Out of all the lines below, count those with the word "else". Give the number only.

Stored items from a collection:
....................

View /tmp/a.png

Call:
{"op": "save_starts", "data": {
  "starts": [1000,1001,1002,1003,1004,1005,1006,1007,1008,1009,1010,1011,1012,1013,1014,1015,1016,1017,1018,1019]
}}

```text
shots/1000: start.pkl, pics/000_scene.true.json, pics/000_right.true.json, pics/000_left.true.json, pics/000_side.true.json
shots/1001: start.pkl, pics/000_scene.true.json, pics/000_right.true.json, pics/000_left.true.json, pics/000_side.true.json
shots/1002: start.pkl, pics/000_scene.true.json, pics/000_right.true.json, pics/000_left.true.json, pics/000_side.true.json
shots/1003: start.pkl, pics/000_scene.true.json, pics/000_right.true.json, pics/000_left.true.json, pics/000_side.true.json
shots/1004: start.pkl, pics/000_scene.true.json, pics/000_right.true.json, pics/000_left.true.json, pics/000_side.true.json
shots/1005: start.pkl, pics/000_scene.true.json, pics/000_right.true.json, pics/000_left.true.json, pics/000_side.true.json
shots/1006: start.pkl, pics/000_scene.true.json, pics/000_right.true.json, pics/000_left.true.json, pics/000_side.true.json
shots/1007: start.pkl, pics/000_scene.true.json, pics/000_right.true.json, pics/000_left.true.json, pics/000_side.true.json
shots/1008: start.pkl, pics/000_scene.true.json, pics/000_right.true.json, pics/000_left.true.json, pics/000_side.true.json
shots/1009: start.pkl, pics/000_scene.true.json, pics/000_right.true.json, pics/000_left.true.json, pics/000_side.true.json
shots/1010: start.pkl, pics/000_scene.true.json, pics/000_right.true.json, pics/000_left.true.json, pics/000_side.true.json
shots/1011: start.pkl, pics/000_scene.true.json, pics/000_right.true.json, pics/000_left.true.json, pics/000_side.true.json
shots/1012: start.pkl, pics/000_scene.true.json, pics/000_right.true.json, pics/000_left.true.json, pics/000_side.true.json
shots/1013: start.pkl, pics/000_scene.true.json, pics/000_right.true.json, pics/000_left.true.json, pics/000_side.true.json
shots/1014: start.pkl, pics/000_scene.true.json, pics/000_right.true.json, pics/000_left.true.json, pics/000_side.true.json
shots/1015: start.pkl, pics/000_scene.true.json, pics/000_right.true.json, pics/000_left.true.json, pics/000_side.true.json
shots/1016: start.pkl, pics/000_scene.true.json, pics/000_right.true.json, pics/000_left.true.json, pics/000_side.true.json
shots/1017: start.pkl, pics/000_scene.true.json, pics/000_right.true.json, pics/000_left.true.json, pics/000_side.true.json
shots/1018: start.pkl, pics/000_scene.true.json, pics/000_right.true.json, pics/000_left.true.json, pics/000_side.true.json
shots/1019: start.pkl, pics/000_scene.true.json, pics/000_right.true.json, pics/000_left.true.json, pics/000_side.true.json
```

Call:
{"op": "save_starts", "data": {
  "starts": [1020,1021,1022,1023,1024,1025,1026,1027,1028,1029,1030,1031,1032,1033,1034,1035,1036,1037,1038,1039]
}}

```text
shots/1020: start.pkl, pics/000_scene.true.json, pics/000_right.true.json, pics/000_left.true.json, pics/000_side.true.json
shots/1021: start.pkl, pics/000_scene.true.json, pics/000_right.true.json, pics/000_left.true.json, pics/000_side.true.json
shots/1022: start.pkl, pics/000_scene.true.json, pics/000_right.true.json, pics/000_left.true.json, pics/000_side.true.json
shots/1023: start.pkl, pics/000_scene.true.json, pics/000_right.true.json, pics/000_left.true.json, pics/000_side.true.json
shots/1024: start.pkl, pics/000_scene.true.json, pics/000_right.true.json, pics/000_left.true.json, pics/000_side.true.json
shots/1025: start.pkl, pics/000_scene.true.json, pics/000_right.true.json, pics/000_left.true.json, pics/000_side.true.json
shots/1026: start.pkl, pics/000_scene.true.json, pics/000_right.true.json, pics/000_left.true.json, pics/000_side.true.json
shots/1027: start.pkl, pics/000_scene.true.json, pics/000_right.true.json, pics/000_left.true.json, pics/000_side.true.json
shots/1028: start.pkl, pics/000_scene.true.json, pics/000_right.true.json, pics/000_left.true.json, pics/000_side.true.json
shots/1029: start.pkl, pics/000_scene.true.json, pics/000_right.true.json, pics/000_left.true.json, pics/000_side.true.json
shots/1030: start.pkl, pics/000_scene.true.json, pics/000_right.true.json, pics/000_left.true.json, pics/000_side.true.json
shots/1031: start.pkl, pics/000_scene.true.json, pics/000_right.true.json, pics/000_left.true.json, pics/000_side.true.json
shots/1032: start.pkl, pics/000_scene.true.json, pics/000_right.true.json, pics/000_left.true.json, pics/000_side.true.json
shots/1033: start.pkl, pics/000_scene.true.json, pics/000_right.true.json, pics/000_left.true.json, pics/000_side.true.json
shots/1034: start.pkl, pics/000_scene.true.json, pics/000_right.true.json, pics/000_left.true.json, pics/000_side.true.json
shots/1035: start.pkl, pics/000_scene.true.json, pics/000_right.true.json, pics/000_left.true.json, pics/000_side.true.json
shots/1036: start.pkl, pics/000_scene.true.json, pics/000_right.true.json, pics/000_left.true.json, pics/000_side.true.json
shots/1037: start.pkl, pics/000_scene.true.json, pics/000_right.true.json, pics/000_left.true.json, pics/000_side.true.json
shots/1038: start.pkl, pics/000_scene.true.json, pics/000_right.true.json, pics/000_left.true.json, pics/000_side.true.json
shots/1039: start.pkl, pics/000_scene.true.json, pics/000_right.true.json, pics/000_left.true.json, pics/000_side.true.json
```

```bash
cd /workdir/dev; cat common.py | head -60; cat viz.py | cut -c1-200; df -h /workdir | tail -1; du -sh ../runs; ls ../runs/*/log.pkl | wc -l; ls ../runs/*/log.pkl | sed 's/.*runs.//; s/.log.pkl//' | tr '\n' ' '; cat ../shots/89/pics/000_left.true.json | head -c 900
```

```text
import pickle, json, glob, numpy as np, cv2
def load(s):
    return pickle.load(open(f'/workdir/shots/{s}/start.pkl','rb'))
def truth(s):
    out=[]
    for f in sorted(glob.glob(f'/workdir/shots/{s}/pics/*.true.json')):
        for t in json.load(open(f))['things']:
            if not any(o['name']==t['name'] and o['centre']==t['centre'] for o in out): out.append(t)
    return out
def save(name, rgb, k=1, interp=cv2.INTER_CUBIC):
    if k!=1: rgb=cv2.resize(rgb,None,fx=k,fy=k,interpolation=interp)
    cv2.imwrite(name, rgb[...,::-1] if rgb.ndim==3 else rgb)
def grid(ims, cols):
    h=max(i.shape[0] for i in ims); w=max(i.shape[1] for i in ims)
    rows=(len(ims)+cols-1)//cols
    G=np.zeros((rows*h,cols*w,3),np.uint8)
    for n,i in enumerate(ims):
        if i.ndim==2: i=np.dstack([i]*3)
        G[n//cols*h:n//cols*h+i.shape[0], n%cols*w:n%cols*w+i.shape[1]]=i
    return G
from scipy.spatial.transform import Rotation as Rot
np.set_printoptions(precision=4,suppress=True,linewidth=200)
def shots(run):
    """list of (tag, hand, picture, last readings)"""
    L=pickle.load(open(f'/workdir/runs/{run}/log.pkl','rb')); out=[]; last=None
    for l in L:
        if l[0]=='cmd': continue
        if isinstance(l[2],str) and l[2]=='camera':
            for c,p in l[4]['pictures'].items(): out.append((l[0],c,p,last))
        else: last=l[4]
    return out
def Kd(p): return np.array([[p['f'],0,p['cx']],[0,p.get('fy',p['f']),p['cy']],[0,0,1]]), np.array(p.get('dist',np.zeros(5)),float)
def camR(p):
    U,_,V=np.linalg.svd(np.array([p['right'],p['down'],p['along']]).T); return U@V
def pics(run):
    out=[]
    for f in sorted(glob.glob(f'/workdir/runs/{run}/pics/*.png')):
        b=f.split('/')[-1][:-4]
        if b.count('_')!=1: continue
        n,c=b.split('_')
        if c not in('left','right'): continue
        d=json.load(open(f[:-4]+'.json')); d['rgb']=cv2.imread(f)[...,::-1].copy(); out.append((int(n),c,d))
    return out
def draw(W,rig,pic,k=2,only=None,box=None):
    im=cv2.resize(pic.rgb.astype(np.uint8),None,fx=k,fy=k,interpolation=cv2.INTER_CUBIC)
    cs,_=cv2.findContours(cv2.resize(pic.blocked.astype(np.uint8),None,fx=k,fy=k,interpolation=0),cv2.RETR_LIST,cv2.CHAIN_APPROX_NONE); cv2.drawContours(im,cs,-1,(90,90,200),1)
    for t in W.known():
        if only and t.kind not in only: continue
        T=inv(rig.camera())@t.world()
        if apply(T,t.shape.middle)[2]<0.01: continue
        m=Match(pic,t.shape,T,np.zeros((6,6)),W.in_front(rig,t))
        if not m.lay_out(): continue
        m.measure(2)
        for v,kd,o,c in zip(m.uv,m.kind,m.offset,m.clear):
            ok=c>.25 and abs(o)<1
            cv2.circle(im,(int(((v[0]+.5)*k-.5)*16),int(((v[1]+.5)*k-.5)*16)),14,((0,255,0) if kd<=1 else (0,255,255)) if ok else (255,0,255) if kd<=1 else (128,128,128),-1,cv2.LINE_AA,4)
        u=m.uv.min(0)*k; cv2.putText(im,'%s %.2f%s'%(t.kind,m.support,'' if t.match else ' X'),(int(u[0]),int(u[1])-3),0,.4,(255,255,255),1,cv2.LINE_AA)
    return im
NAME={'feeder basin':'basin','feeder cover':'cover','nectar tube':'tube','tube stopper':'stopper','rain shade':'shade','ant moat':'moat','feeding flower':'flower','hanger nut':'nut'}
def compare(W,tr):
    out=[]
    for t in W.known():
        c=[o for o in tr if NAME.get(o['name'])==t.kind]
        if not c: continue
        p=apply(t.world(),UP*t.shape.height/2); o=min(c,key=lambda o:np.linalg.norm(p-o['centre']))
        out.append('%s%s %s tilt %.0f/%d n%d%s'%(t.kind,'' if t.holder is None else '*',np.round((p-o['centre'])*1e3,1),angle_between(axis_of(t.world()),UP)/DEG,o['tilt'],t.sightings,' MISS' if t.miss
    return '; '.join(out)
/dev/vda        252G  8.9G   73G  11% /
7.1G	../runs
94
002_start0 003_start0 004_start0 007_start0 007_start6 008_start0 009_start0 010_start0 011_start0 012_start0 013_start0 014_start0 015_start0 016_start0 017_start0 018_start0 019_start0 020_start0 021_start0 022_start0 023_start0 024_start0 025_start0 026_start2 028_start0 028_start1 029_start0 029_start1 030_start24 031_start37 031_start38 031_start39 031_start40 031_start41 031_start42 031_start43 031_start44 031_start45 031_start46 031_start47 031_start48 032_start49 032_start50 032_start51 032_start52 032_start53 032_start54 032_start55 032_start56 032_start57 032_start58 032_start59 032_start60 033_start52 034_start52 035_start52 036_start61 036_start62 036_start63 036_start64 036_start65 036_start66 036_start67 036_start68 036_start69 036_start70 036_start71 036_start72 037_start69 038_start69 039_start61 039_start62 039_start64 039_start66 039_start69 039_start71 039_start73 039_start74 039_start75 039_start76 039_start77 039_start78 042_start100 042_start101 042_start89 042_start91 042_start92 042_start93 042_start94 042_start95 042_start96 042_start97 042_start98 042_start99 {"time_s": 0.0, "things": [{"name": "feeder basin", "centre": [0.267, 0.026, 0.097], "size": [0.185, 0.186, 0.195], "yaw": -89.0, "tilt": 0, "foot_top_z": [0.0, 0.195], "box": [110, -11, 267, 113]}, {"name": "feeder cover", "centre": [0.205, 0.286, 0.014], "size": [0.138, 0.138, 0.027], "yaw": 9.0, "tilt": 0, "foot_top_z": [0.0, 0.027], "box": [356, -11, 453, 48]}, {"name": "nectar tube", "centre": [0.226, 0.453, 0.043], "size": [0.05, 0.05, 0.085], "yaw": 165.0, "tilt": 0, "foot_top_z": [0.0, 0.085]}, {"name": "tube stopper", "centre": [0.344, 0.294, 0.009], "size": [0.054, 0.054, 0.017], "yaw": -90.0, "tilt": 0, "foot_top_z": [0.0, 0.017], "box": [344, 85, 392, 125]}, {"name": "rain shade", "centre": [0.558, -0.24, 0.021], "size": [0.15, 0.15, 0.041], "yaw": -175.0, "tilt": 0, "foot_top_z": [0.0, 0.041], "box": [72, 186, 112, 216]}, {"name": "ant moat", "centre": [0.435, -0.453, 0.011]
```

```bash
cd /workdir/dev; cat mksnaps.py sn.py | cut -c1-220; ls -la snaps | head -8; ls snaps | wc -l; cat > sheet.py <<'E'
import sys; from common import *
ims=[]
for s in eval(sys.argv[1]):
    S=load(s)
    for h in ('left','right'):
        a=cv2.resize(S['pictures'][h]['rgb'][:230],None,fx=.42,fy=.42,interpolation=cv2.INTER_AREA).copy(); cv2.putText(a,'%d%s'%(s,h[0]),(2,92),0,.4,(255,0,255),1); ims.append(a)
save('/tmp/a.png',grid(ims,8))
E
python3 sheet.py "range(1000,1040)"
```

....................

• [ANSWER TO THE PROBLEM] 5